А ты говоришь – карточки! Что ты! Мои легко раненые, с передовой, идут-шкандыбают голодные, а в жару – без воды. И мы напились раз воды, отравленной в колодце. Немцы, когда сжигали население, они колодец обязательно, уходя, отравляли. Мышьяком, холерным вибрионом. И мы один раз траванулись мышьяком… И мне ведь сказал раненый – сестренка, колодец отравленный точно! А я говорю – не могу больше. Я уже стоять не могу, я три дня воды не видела.

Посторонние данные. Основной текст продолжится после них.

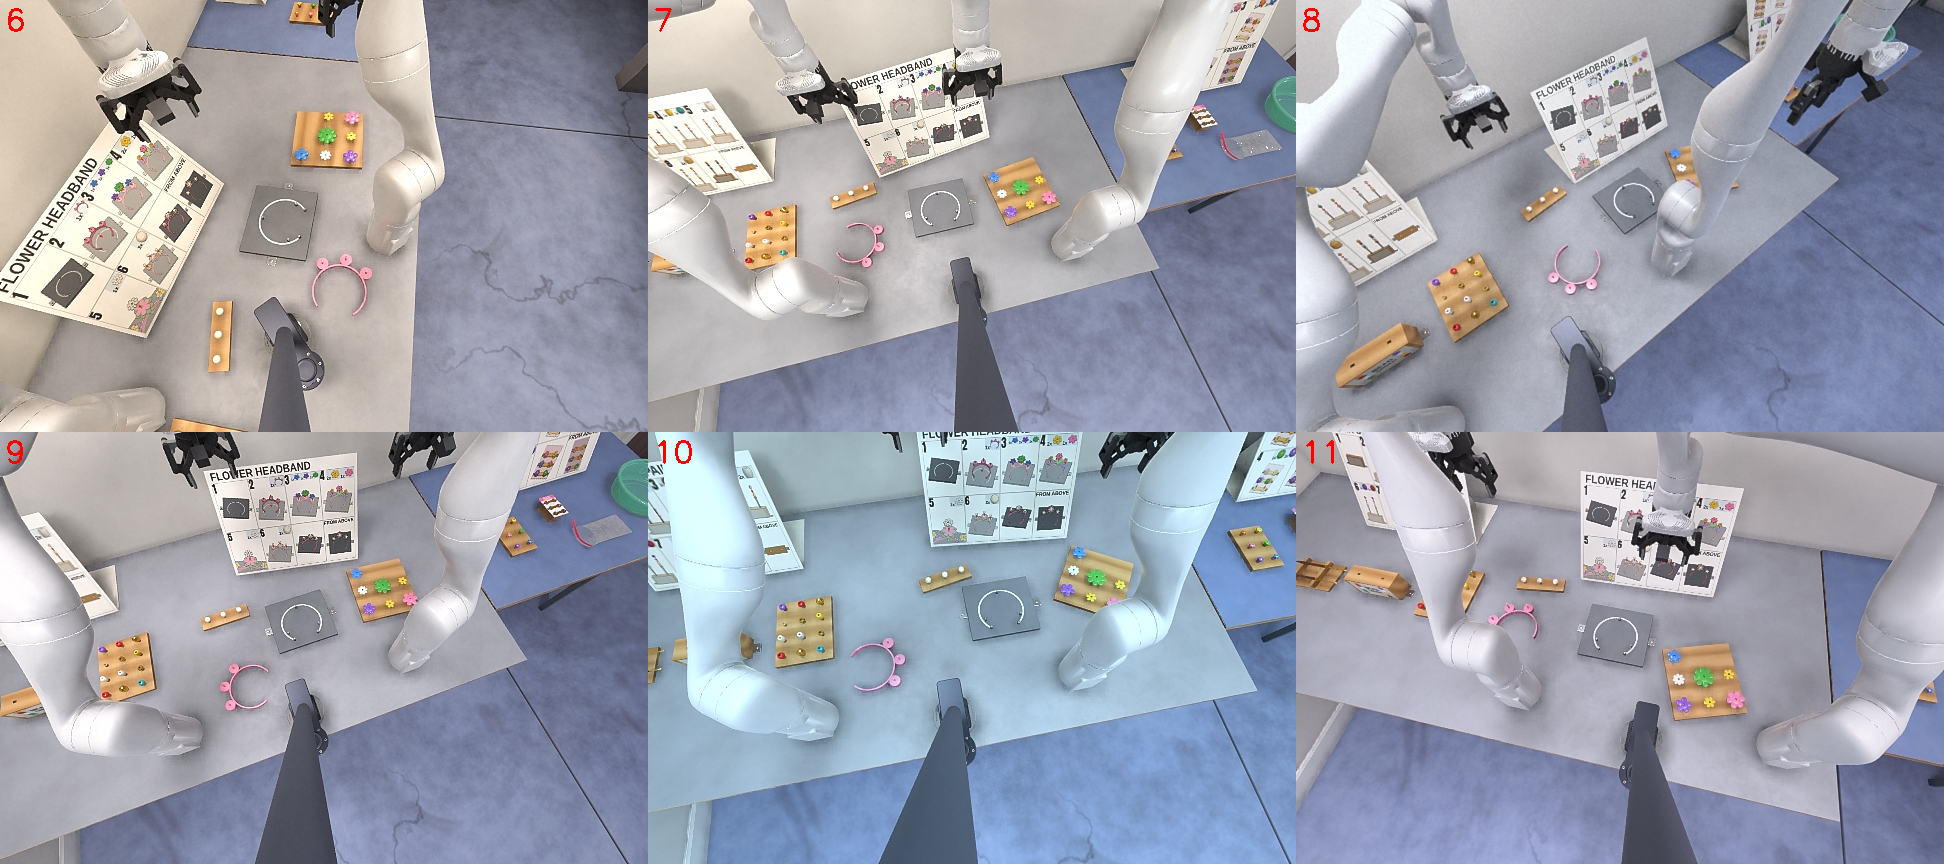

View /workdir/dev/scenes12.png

Страшное это дело – женщины на войне. Я по полгода сапог не снимала. Полгода не меняли белье. Вошки настолько привыкли жить в своих апартаментах, кто где, что даже привыкли к нам и не очень нас беспокоили. Полгода не подмыться! Попить - и то негде! Мочой поили раненых. Причём, я говорила, чтоб каждый своей, но если осталось немножко, остатки вон тому раненому. Не было воды, не было чаю, и есть было нечего. Ну… и я свою мочу пила прекрасно, куда ж денешься. А уж когда совсем нет у человека мочи, это плохо. Это страшно было. Не знаю. Многое в книгах написано, что мы даже чай пили. Нет. Даже кровь сдашь – только дадут кипятку. Редко когда чай дадут…

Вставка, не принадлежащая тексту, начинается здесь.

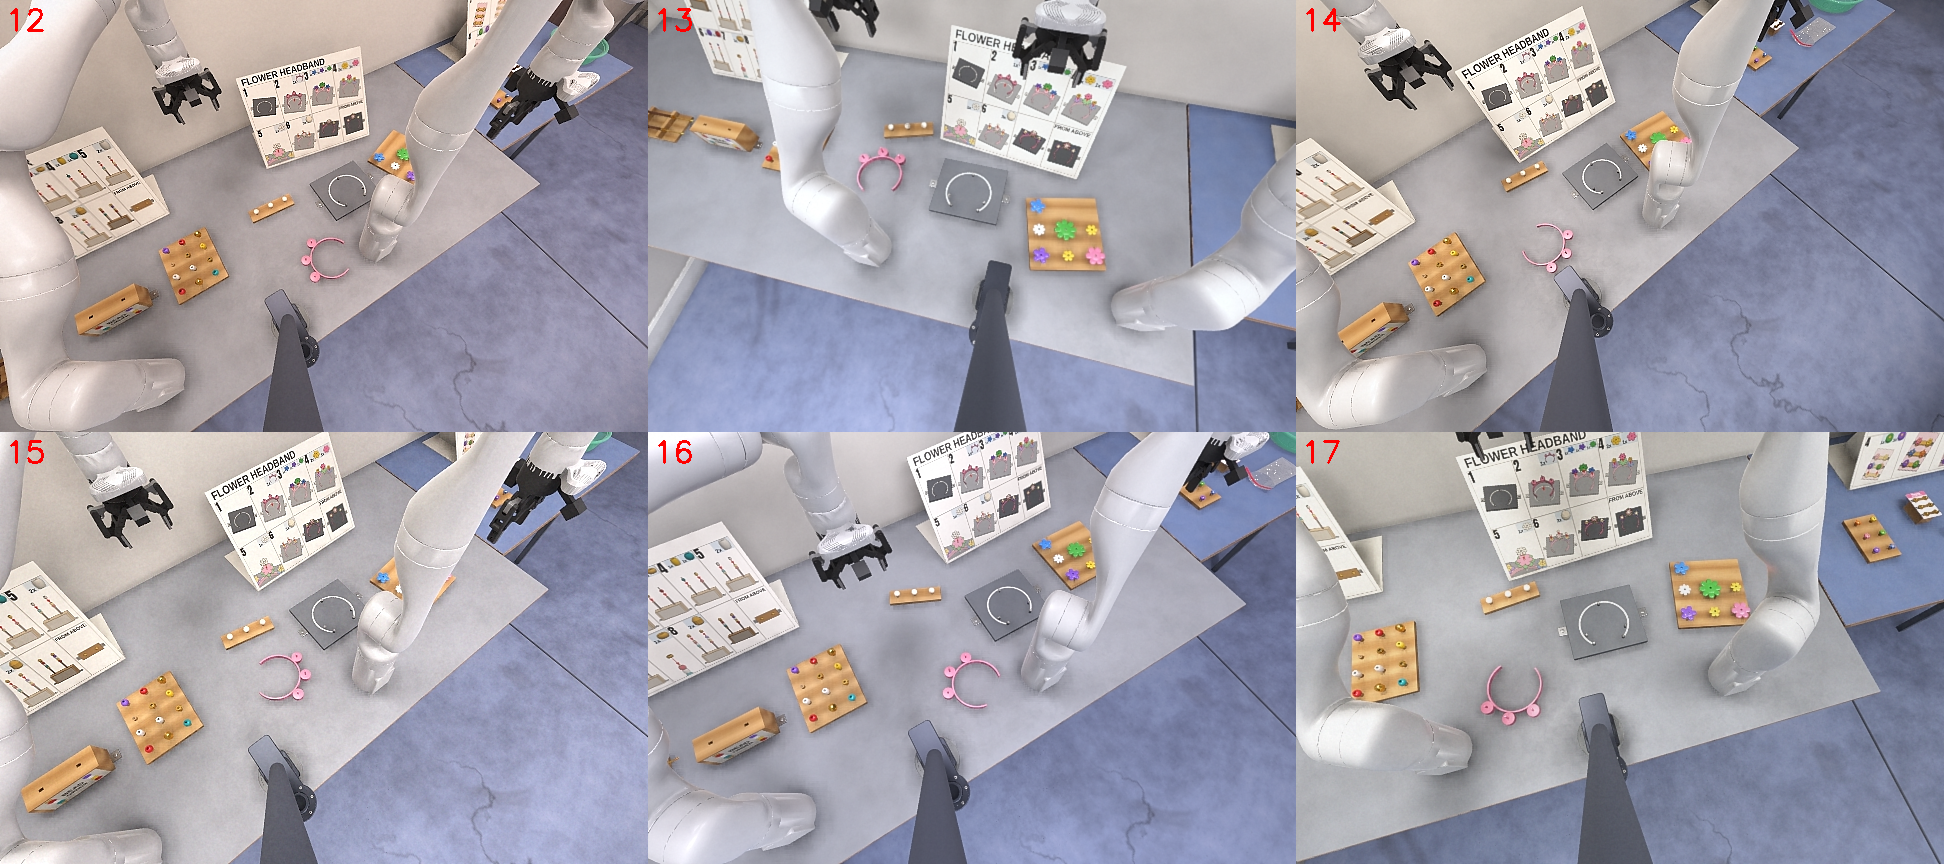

- О! За войну - я могу сказать, когда и сколько получила шоколаду. Один раз – в день рождения и один раз – на какой-то праздник, октябрьский или майский. Вот за четыре года войны я имела по кусочку шоколада… да. А больше нет. В Берлине я жила на сахарном… на паточном заводе. Наверху были мешки с патокой. Порошок такой белый, пушистый – патока. Вот я могла набрать воды и пить с водой вот эту патоку. Это уже в Берлине в самом.
-Конечно, нет! Залейся! А еще тяжелого солдата тащи, и чужой автомат, и свою винтовку, и еще опирается кто-то на тебя. Что ты! У меня раз были полны сапоги моей крови! Женщины, бедные женщины! За всю войну я в настоящей бане два раза мылась только. Или три. Ну, два раза по-настоящему. Погоняли моих вшей, попарились, пропарили белье! (смеется) Боже, какая была роскошь! Четыре минуты вода идет. Предупреждали. Дали четыре минуты – волосы вымыть, сама помыться и если что постирать. Четыре минуты! И сразу же запускались другие люди. Может, нехорошо сказать, - мылась я, там пар, и, по-моему, там даже мужчина мылся. По кашлю узнала. Женщина так не кашляет. А застуженные бронхи – это мужское дело. Боже мой! Ну, я даже не обратила внимания… Нет, война – это страшно. Не дай Бог войны, не дай Бог, девочки!
- Ой, какие общежития! Мы же приходили и занимали здания. Сожженные деревни. Люди без крыши над головой – это ужасно. И мне приятно, что вот молодёжь как ты, того возраста, вдруг заинтересовалась войной. Это не мода – это память! О стольких мальчишках погибших, которые последнее слово шептали: «Мама»!.. и уходили… ведь они не вернутся больше. Душа у них уничтожена….
- Оооо, это в каком же году ваша книжка изготовлена? 42-й год, надо же!
Нет, мы про это слышали и знали, но в руках не держали. Невозможно было достать. Я эту книгу на войне не читала. Вот по схеме вашей мы – первый пункт. Тащишь его на второй. Или даешь ему указание и даешь здорового солдата, чтобы он его отвел туда, и нескоро он попадет в госпиталь! А самолеты - у, да они ж только из больших городов летали! Это от передовой-то, считай, километров триста! Ближе-то – до ста километров – мы на машине вывозили! И то – смотри: они в машине привезли снаряды на передовую, а обратно забирают раненых. И мчатся туда, где их можно сдать, и опять за оружием – за снарядами или патронами. А я вот была самый первый этап, по схеме – в батальоне.
- Правильно! Все правильно! Пуля или осколок торчит – вытащил, хоть зубами. За шкирку мы таскали. И меня вытаскивали один раз за шкирку. Вот портупея была, за неё…
Мне вот из руки старшина зубами вытаскивал пулю. Я с пистолетом в атаку шла, и вдруг моя рука – раз! Пистолет ровно на резинке болтается. Я смотрю – мать честнАя! А старшина схватил меня за шкуру – за шкирман – и говорит – терпи! Голову наклонил и в зубах вытащил пулю.. И говорит – нечего, а то сейчас в госпиталь попросишься. Я говорю – ладно, никуда я не попрошусь. И как завязали – я потом пистолетом долго не крутила. А потом вот из-за этого у меня не поднимается рука.